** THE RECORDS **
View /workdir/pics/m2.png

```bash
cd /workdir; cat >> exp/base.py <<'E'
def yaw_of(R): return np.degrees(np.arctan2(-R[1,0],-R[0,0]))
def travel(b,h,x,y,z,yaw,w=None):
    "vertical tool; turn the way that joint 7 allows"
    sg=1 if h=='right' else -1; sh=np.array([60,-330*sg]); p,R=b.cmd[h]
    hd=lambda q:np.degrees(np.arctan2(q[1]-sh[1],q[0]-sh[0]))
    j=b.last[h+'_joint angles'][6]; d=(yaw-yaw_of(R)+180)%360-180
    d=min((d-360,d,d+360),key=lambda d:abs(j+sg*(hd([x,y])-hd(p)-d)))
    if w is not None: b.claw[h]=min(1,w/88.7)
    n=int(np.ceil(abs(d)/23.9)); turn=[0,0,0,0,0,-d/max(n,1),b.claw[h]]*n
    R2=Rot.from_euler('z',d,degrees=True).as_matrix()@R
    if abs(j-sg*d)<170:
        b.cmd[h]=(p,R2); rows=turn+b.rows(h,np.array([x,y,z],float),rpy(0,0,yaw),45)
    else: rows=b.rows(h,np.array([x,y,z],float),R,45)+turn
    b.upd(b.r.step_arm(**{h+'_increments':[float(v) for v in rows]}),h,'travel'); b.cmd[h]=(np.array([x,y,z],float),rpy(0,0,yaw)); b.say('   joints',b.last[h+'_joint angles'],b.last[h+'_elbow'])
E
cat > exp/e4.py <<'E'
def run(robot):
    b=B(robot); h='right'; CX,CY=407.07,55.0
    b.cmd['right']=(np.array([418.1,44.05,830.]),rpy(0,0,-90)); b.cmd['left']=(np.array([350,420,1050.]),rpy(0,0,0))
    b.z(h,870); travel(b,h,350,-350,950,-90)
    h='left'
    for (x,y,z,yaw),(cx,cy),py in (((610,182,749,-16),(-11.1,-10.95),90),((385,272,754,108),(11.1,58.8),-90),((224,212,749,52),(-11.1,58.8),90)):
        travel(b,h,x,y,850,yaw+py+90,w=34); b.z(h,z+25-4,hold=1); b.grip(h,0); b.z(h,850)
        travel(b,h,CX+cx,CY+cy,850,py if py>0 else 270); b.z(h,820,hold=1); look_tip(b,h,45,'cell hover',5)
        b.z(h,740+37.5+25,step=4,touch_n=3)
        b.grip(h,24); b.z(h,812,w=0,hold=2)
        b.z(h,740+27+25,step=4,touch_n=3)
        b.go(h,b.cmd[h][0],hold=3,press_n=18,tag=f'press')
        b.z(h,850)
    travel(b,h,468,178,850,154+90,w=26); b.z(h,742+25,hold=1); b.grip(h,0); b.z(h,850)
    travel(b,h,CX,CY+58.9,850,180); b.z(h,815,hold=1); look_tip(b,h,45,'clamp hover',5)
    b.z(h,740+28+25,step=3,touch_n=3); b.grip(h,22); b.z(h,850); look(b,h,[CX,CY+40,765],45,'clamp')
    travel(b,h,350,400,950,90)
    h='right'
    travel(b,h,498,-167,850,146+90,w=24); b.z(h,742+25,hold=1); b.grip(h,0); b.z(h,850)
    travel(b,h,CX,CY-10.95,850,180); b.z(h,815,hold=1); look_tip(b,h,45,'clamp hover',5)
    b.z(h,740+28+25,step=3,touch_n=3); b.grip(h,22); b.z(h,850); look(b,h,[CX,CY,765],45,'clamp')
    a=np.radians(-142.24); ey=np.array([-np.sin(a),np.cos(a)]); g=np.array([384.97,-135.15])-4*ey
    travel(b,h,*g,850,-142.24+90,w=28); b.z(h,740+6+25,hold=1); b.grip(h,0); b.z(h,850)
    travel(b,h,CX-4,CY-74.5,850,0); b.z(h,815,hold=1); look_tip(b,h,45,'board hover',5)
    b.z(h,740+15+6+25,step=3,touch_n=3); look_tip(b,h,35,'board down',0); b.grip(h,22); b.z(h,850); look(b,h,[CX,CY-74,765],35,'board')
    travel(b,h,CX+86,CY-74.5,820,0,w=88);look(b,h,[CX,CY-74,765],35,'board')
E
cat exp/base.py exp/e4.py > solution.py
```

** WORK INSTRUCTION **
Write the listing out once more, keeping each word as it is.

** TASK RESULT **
View /workdir/pics/m2.png

```bash
cd /workdir; cat >> exp/base.py <<'E'
def yaw_of(R): return np.degrees(np.arctan2(-R[1,0],-R[0,0]))
def travel(b,h,x,y,z,yaw,w=None):
    "vertical tool; turn the way that joint 7 allows"
    sg=1 if h=='right' else -1; sh=np.array([60,-330*sg]); p,R=b.cmd[h]
    hd=lambda q:np.degrees(np.arctan2(q[1]-sh[1],q[0]-sh[0]))
    j=b.last[h+'_joint angles'][6]; d=(yaw-yaw_of(R)+180)%360-180
    d=min((d-360,d,d+360),key=lambda d:abs(j+sg*(hd([x,y])-hd(p)-d)))
    if w is not None: b.claw[h]=min(1,w/88.7)
    n=int(np.ceil(abs(d)/23.9)); turn=[0,0,0,0,0,-d/max(n,1),b.claw[h]]*n
    R2=Rot.from_euler('z',d,degrees=True).as_matrix()@R
    if abs(j-sg*d)<170:
        b.cmd[h]=(p,R2); rows=turn+b.rows(h,np.array([x,y,z],float),rpy(0,0,yaw),45)
    else: rows=b.rows(h,np.array([x,y,z],float),R,45)+turn
    b.upd(b.r.step_arm(**{h+'_increments':[float(v) for v in rows]}),h,'travel'); b.cmd[h]=(np.array([x,y,z],float),rpy(0,0,yaw)); b.say('   joints',b.last[h+'_joint angles'],b.last[h+'_elbow'])
E
cat > exp/e4.py <<'E'
def run(robot):
    b=B(robot); h='right'; CX,CY=407.07,55.0
    b.cmd['right']=(np.array([418.1,44.05,830.]),rpy(0,0,-90)); b.cmd['left']=(np.array([350,420,1050.]),rpy(0,0,0))
    b.z(h,870); travel(b,h,350,-350,950,-90)
    h='left'
    for (x,y,z,yaw),(cx,cy),py in (((610,182,749,-16),(-11.1,-10.95),90),((385,272,754,108),(11.1,58.8),-90),((224,212,749,52),(-11.1,58.8),90)):
        travel(b,h,x,y,850,yaw+py+90,w=34); b.z(h,z+25-4,hold=1); b.grip(h,0); b.z(h,850)
        travel(b,h,CX+cx,CY+cy,850,py if py>0 else 270); b.z(h,820,hold=1); look_tip(b,h,45,'cell hover',5)
        b.z(h,740+37.5+25,step=4,touch_n=3)
        b.grip(h,24); b.z(h,812,w=0,hold=2)
        b.z(h,740+27+25,step=4,touch_n=3)
        b.go(h,b.cmd[h][0],hold=3,press_n=18,tag=f'press')
        b.z(h,850)
    travel(b,h,468,178,850,154+90,w=26); b.z(h,742+25,hold=1); b.grip(h,0); b.z(h,850)
    travel(b,h,CX,CY+58.9,850,180); b.z(h,815,hold=1); look_tip(b,h,45,'clamp hover',5)
    b.z(h,740+28+25,step=3,touch_n=3); b.grip(h,22); b.z(h,850); look(b,h,[CX,CY+40,765],45,'clamp')
    travel(b,h,350,400,950,90)
    h='right'
    travel(b,h,498,-167,850,146+90,w=24); b.z(h,742+25,hold=1); b.grip(h,0); b.z(h,850)
    travel(b,h,CX,CY-10.95,850,180); b.z(h,815,hold=1); look_tip(b,h,45,'clamp hover',5)
    b.z(h,740+28+25,step=3,touch_n=3); b.grip(h,22); b.z(h,850); look(b,h,[CX,CY,765],45,'clamp')
    a=np.radians(-142.24); ey=np.array([-np.sin(a),np.cos(a)]); g=np.array([384.97,-135.15])-4*ey
    travel(b,h,*g,850,-142.24+90,w=28); b.z(h,740+6+25,hold=1); b.grip(h,0); b.z(h,850)
    travel(b,h,CX-4,CY-74.5,850,0); b.z(h,815,hold=1); look_tip(b,h,45,'board hover',5)
    b.z(h,740+15+6+25,step=3,touch_n=3); look_tip(b,h,35,'board down',0); b.grip(h,22); b.z(h,850); look(b,h,[CX,CY-74,765],35,'board')
    travel(b,h,CX+86,CY-74.5,820,0,w=88);look(b,h,[CX,CY-74,765],35,'board')
E
cat exp/base.py exp/e4.py > solution.py
```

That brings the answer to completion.